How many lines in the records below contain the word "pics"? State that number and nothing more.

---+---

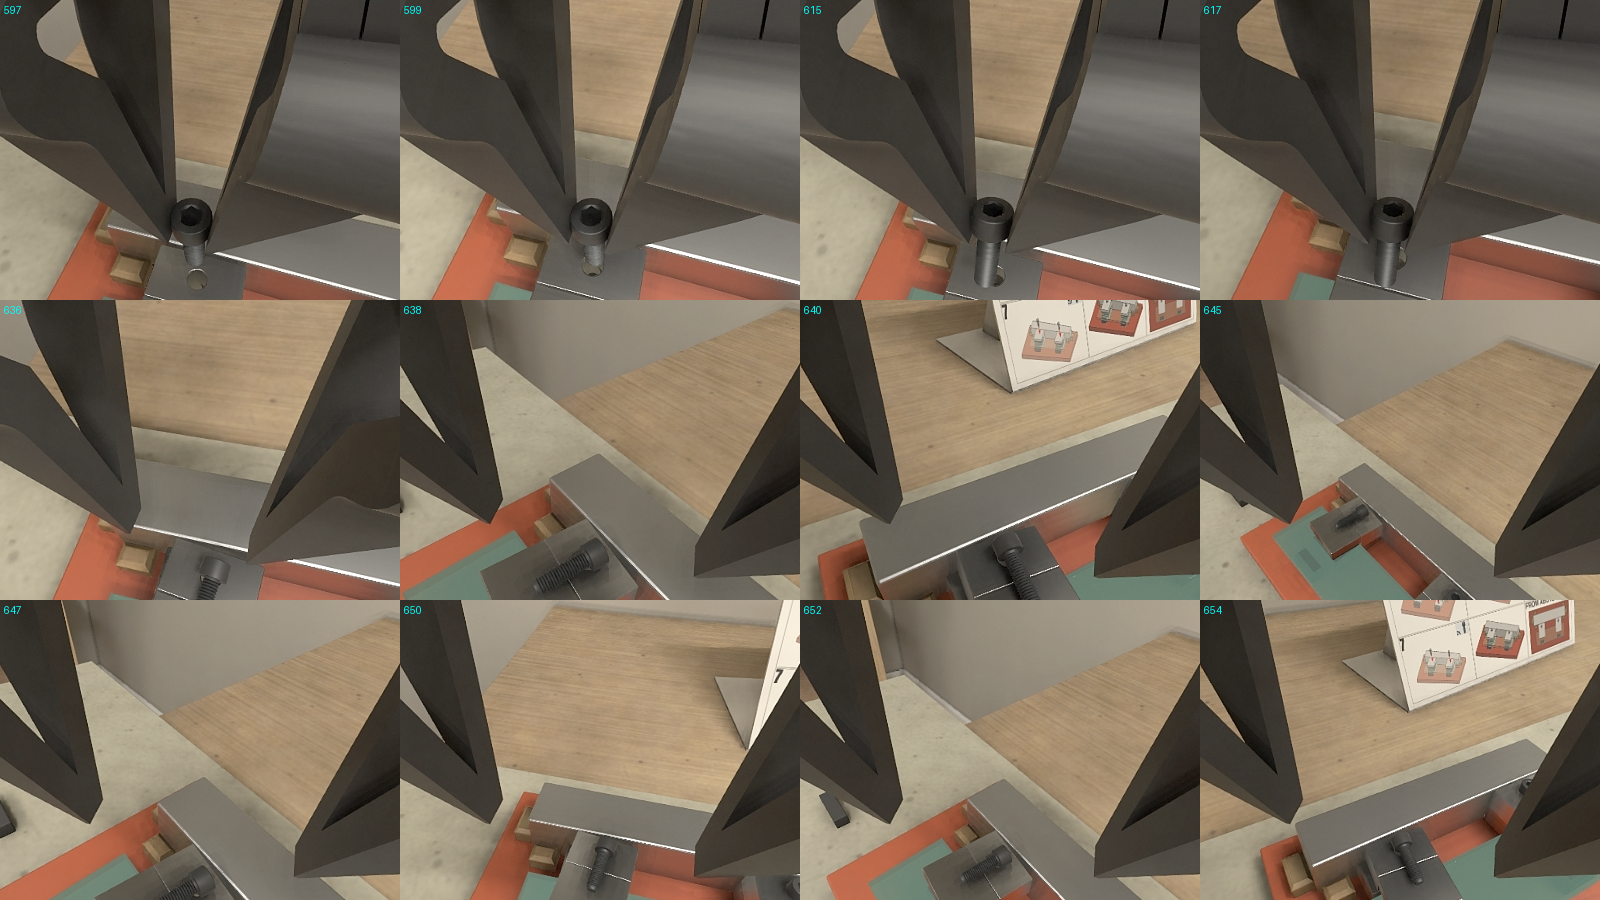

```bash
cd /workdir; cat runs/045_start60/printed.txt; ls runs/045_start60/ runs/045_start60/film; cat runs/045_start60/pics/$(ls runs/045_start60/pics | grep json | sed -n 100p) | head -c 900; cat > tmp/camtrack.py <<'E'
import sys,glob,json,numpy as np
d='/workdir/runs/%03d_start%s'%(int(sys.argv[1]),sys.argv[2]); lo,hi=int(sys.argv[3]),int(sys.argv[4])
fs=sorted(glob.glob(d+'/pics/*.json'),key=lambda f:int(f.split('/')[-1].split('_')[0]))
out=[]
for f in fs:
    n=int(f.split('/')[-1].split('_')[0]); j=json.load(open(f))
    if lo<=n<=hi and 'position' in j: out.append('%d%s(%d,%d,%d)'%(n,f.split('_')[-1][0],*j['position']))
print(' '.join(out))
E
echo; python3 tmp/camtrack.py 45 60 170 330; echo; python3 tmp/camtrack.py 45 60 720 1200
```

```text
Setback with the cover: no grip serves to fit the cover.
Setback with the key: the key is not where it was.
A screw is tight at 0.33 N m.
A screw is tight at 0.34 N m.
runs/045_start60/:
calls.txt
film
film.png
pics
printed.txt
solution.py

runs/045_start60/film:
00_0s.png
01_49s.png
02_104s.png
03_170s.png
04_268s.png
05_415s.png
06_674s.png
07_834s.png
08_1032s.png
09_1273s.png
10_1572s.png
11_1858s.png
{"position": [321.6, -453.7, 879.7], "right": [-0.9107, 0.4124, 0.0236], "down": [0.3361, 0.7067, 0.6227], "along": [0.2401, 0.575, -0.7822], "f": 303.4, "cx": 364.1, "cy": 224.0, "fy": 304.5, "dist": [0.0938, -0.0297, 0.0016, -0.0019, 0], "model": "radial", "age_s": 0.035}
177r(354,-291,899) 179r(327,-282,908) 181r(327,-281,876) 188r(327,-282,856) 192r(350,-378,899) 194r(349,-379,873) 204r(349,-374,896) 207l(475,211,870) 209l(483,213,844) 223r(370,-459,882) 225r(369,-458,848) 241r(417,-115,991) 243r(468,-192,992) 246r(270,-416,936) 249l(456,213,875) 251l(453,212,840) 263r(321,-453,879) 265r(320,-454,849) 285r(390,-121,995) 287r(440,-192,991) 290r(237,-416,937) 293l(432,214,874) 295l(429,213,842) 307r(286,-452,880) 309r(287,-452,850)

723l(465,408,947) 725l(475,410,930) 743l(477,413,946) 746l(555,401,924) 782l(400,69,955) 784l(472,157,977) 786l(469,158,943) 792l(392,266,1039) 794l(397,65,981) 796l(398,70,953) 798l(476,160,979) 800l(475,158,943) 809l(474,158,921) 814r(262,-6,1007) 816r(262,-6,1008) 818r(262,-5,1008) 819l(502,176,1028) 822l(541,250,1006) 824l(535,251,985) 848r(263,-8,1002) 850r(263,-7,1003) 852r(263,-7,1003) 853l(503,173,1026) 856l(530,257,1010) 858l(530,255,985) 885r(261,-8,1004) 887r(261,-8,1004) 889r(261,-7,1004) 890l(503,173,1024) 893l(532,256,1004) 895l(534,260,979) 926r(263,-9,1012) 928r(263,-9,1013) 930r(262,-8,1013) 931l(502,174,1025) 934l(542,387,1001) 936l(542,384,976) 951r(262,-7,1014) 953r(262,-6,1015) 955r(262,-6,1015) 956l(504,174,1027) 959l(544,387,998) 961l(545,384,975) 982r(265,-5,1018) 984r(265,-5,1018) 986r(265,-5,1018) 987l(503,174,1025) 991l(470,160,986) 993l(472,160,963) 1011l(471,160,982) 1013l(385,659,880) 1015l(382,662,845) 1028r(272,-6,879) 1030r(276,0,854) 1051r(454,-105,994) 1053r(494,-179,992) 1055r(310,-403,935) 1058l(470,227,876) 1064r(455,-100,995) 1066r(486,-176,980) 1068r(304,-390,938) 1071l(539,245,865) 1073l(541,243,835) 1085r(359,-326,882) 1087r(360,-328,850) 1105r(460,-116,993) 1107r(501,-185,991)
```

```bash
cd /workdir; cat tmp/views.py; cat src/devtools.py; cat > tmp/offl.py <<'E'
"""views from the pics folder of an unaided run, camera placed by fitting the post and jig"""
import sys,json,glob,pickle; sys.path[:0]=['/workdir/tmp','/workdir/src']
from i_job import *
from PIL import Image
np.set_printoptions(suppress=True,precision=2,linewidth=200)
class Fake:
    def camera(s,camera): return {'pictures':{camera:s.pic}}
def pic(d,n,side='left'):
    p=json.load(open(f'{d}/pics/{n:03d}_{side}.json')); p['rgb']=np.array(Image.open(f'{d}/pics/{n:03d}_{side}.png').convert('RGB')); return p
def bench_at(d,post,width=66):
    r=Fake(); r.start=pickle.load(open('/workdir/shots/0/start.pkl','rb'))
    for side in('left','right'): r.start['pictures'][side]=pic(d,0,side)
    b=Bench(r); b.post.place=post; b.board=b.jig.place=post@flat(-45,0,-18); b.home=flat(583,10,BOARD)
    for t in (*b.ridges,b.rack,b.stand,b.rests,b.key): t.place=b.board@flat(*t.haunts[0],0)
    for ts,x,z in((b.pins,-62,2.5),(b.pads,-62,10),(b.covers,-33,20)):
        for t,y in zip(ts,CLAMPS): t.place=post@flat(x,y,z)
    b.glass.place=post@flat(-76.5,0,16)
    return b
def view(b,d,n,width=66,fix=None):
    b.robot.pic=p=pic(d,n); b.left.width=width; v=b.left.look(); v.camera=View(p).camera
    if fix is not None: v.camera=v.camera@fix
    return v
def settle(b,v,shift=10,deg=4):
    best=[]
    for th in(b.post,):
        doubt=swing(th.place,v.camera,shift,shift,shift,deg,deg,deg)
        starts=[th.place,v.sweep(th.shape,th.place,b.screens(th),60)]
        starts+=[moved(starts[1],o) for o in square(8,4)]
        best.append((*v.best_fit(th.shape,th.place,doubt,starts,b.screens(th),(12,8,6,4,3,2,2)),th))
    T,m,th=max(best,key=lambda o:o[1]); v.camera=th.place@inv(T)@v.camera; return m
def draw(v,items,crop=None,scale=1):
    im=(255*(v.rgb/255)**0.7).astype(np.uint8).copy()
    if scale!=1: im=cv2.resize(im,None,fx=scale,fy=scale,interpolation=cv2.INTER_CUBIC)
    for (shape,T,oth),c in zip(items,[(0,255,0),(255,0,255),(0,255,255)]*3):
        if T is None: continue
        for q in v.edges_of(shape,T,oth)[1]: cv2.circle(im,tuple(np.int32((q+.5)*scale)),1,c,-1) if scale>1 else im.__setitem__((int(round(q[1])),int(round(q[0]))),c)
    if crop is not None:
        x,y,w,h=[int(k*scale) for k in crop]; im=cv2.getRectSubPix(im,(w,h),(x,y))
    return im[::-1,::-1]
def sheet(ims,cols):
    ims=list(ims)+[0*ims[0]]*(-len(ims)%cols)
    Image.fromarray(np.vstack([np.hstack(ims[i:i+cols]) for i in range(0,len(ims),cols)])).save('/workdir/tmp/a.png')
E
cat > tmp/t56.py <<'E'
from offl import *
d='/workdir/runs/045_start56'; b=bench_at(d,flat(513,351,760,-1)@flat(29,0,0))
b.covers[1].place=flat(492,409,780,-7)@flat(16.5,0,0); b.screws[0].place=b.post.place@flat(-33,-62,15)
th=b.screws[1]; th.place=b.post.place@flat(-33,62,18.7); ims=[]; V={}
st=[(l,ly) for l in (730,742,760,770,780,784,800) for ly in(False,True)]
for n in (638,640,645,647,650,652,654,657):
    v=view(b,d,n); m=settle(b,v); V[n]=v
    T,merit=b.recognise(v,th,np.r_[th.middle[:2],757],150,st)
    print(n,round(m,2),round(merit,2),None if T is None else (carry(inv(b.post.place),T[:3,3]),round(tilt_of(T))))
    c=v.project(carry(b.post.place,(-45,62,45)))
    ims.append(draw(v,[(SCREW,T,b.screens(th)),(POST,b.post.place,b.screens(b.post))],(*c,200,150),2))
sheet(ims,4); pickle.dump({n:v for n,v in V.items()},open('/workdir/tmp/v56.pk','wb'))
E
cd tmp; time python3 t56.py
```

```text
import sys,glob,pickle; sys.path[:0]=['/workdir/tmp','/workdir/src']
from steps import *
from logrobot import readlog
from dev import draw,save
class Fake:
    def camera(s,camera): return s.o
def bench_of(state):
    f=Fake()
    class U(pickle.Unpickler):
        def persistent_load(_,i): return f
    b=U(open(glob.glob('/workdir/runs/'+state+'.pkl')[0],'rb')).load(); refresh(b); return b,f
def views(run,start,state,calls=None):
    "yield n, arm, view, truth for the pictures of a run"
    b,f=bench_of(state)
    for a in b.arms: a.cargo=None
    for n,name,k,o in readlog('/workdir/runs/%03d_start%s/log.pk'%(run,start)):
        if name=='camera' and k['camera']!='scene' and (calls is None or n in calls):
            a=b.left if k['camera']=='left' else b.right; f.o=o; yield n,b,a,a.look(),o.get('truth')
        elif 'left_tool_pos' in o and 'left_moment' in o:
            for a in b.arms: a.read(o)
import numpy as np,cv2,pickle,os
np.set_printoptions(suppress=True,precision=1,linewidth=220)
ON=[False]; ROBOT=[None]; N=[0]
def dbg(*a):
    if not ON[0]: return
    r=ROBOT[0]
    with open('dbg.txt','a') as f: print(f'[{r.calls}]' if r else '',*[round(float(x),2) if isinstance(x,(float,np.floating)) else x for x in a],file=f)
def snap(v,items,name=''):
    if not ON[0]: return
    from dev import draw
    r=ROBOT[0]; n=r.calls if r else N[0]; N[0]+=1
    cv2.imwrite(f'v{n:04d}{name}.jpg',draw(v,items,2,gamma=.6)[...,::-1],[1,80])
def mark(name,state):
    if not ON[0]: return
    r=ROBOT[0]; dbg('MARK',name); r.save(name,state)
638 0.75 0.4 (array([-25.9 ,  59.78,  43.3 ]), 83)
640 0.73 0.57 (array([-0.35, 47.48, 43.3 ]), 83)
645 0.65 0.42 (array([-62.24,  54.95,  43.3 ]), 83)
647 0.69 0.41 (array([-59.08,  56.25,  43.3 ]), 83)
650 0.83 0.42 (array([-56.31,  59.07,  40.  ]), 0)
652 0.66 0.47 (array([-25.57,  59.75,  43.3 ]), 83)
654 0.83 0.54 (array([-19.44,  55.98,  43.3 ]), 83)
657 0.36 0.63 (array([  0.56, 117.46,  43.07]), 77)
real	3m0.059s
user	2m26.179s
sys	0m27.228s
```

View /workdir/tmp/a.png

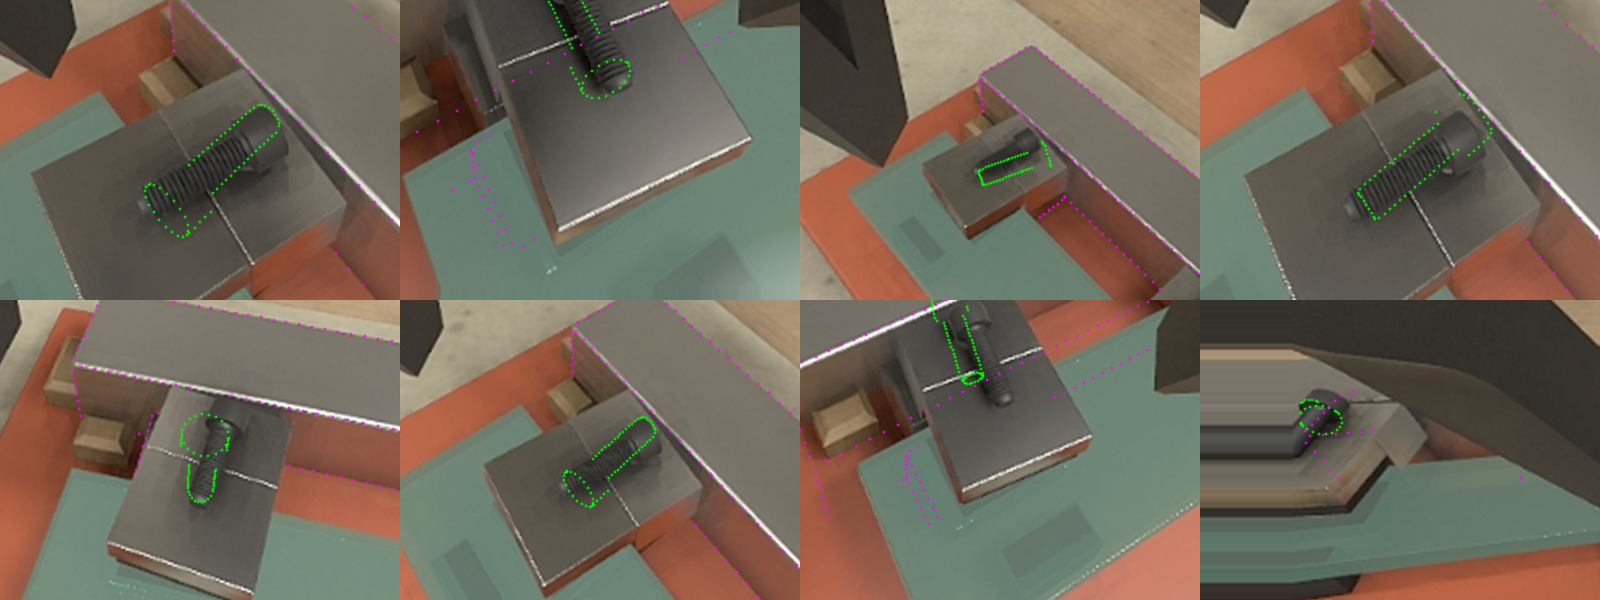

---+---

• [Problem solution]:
5